Selasa, 31 Mei 2011

Puisi Sayang

Tersesat di Negeri Cinta

Perasaan itu begitu nakal, ia tak dapat kompromi dengan pikiran dan lingkungan, Bandelnya minta ampun. Aku kualahan, juga kamu, juga leluhur kita. Ia berjalan seperti Arloji tanpa angka-angka hingga kita sama-sama tua.

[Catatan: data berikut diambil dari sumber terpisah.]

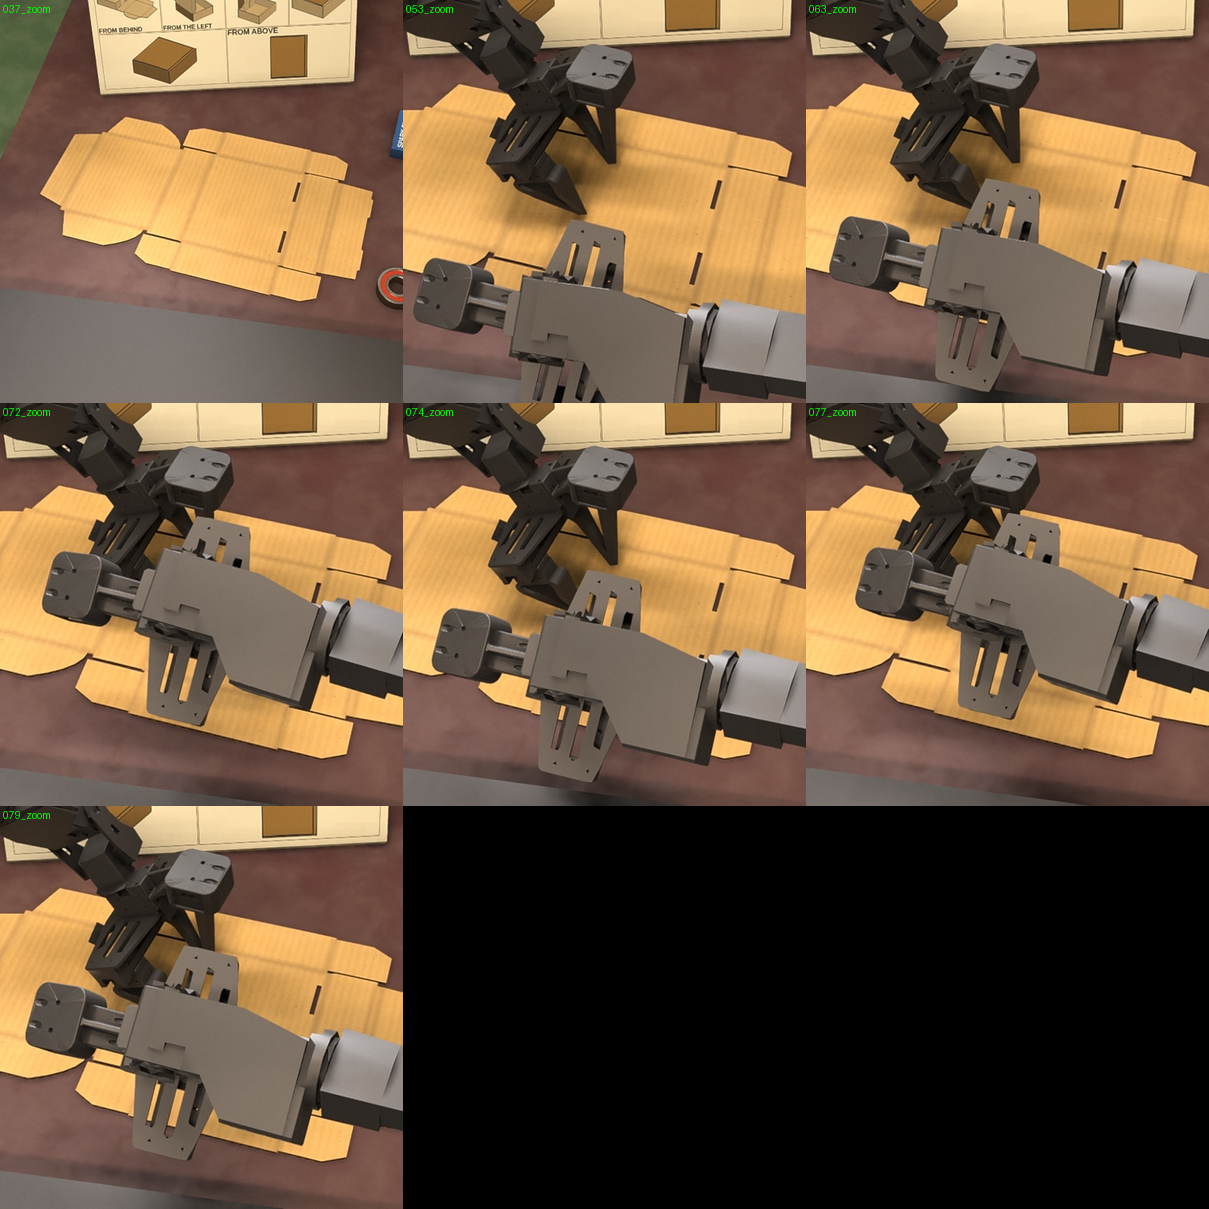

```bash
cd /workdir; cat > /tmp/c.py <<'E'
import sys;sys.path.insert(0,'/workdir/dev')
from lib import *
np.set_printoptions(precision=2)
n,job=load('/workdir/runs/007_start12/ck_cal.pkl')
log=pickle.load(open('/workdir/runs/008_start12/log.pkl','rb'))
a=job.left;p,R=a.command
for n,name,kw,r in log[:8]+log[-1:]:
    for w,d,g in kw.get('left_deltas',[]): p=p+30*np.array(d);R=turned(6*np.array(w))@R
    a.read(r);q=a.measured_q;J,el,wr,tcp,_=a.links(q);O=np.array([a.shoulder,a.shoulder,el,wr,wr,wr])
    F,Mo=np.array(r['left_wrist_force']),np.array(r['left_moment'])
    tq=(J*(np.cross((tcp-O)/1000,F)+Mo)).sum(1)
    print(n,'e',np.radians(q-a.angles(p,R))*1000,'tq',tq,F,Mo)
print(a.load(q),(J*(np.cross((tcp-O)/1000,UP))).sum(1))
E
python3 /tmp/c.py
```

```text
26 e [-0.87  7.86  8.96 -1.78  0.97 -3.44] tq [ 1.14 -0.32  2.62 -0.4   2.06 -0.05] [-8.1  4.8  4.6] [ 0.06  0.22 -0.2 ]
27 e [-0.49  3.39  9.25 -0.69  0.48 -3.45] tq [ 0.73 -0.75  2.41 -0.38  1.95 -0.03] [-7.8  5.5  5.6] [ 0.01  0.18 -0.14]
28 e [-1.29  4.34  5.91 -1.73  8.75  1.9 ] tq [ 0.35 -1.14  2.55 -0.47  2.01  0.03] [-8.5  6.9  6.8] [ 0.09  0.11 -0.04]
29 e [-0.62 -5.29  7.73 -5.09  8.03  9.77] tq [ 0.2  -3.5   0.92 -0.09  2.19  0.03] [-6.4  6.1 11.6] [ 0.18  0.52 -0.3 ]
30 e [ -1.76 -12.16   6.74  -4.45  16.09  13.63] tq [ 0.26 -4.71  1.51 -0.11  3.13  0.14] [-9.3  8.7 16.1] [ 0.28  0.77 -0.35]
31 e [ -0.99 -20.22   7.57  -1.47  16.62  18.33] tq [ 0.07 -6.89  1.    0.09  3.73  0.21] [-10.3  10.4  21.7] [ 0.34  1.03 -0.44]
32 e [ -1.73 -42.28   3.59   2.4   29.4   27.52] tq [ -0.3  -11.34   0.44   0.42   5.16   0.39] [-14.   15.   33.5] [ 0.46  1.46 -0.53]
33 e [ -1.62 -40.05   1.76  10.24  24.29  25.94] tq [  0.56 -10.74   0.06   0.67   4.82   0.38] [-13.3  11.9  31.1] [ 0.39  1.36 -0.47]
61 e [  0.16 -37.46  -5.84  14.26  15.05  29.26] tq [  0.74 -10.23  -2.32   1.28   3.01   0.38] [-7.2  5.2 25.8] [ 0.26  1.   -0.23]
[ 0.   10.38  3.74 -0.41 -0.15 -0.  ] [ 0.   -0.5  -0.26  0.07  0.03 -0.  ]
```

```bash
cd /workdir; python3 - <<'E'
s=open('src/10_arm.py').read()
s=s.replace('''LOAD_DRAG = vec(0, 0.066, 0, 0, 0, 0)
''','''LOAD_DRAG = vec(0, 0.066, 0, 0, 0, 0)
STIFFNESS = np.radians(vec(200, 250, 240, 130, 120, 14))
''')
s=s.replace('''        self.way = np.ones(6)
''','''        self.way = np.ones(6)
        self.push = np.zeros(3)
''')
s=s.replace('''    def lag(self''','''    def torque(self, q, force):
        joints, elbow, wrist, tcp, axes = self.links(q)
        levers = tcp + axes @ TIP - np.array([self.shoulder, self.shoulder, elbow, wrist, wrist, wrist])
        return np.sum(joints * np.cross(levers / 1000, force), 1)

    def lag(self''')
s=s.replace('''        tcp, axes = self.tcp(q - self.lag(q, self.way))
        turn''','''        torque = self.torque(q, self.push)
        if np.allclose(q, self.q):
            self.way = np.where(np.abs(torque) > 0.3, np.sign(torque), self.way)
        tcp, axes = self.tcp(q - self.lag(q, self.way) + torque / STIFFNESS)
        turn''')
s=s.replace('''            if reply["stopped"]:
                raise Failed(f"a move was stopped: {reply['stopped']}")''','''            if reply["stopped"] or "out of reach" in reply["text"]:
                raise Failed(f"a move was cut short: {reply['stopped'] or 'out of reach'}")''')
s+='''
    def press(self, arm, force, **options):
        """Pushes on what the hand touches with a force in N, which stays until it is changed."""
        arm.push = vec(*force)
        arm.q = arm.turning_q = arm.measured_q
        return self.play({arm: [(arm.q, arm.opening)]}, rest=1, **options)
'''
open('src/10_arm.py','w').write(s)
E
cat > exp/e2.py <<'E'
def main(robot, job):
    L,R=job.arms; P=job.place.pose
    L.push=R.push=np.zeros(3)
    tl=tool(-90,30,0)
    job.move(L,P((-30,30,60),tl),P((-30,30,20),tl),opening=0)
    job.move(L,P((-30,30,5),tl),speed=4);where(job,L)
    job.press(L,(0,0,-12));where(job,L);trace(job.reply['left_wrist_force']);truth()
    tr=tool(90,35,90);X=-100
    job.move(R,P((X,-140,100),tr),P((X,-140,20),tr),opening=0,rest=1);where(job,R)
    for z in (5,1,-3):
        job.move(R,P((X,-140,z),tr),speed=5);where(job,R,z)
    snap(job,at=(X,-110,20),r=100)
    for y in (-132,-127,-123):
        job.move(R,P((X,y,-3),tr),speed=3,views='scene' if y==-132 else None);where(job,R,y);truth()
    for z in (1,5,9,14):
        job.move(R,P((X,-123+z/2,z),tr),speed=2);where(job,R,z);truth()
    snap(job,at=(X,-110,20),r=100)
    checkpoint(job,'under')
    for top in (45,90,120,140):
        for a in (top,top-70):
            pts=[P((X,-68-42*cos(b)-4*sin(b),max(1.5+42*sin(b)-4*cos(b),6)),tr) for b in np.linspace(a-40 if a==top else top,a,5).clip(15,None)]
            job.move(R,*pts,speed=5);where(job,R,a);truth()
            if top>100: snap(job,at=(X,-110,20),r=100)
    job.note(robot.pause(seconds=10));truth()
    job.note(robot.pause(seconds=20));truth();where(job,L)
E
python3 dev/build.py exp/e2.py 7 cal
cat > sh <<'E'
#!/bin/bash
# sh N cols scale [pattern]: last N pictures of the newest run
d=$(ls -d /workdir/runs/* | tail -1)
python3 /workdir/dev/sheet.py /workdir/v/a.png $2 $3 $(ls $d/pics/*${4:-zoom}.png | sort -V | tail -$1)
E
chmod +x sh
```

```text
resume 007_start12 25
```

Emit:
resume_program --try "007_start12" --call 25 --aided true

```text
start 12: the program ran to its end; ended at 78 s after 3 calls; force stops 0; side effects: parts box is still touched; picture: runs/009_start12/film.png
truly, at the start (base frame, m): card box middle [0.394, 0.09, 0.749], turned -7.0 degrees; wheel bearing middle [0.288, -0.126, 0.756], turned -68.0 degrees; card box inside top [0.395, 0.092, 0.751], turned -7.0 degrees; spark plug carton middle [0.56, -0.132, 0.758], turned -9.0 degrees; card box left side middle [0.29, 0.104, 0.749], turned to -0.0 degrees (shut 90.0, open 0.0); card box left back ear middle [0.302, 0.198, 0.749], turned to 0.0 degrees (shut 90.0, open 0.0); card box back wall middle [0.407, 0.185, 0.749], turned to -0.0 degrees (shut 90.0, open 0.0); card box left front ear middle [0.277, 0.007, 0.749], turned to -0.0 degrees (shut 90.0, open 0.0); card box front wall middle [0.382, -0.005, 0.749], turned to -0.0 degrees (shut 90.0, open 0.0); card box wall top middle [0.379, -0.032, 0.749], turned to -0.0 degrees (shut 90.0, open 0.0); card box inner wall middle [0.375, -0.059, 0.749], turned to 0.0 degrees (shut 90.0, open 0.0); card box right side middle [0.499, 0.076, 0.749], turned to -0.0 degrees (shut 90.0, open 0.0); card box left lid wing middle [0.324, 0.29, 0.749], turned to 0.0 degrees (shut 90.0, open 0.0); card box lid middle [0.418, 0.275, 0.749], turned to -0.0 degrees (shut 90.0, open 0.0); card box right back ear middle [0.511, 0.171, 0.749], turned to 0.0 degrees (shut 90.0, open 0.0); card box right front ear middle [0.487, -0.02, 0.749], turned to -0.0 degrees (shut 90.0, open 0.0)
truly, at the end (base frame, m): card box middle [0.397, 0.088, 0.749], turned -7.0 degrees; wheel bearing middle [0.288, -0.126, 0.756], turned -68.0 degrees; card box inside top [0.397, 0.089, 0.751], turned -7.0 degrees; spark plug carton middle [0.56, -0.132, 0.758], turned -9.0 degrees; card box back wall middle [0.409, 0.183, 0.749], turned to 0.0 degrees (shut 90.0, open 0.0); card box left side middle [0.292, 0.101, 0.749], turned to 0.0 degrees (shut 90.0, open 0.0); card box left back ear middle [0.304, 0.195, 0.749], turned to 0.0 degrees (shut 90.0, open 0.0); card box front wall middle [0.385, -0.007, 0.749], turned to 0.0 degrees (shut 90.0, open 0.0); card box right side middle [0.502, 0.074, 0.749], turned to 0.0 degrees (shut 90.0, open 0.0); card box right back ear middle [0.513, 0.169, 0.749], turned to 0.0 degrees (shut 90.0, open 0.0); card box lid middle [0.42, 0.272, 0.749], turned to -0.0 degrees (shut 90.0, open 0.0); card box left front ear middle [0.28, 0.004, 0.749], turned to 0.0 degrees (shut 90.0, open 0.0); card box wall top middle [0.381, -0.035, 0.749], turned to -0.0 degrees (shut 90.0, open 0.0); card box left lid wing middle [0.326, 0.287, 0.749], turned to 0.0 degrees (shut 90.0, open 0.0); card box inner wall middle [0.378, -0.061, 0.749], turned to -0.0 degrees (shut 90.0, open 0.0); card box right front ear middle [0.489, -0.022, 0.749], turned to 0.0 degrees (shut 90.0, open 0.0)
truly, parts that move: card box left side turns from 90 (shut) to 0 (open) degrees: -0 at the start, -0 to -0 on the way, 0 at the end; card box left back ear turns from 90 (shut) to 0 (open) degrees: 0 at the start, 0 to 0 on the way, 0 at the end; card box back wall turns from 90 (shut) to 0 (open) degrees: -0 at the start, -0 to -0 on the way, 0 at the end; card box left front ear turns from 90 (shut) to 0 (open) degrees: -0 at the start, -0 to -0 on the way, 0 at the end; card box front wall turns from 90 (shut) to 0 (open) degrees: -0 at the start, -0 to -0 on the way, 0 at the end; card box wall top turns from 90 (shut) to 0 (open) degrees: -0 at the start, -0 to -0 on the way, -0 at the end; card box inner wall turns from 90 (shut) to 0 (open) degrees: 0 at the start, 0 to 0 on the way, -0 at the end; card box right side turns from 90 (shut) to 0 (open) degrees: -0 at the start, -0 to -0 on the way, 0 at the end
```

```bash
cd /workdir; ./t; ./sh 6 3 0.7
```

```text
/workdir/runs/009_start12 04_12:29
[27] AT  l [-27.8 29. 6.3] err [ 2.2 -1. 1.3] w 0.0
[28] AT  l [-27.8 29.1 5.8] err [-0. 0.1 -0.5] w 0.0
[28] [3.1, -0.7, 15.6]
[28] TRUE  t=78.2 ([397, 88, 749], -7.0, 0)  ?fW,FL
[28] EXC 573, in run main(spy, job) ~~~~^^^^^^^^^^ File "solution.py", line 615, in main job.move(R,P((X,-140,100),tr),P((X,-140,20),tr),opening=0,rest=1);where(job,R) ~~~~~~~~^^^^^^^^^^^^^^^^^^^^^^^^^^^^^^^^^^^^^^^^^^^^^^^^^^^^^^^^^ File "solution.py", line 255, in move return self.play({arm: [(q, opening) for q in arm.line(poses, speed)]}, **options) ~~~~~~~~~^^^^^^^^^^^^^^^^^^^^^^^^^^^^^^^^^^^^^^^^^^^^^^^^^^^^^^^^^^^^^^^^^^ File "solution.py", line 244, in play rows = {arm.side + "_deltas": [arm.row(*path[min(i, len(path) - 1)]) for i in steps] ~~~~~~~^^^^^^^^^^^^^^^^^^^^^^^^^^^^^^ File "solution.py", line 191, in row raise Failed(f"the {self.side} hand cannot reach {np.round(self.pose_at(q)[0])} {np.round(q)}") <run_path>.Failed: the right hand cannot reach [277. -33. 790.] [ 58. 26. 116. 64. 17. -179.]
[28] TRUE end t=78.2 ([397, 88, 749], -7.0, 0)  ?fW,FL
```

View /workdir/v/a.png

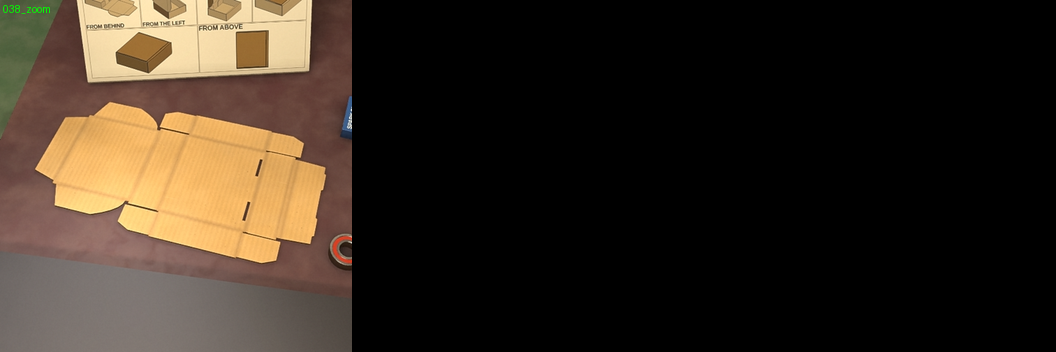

Waktu itu kita berlari  lincah di sepanjang pematang yang ditumbuhi awan dan pohon-pohon bintang. Seluruh tubuhmu berwarna merah marun dan tubuhku biru telur asin, tak ada masyarakat dan agama yang mencintai kita, kecuali Tuhan Yang Maha Esa.
Pegang tanganku dan bawalah aku kepada harapan untuk menggambar relief dan membangun Candi-candi. Aku kan membuat menu masakan dari drama dan pantomim, dari daya hidup dan biografi langkah kaki. Ikutilah desah angin yang membawa seribu lonceng sebesar telinga dan gemrincing gerimis. Dengarlah….sejarah luka menyerah tanpa sarat di dada kita.
Mari berdua duduk di beranda membuat undang-undang dan pasal-pasal dari biji-biji pertemuan. Melangkahlah demi mimpi anak – anak dan pagi yang bergegas mencari berita untuk hari ini.
 Inilah sebuah Negeri yang mengajari kita bahagia tanpa tanda tanya.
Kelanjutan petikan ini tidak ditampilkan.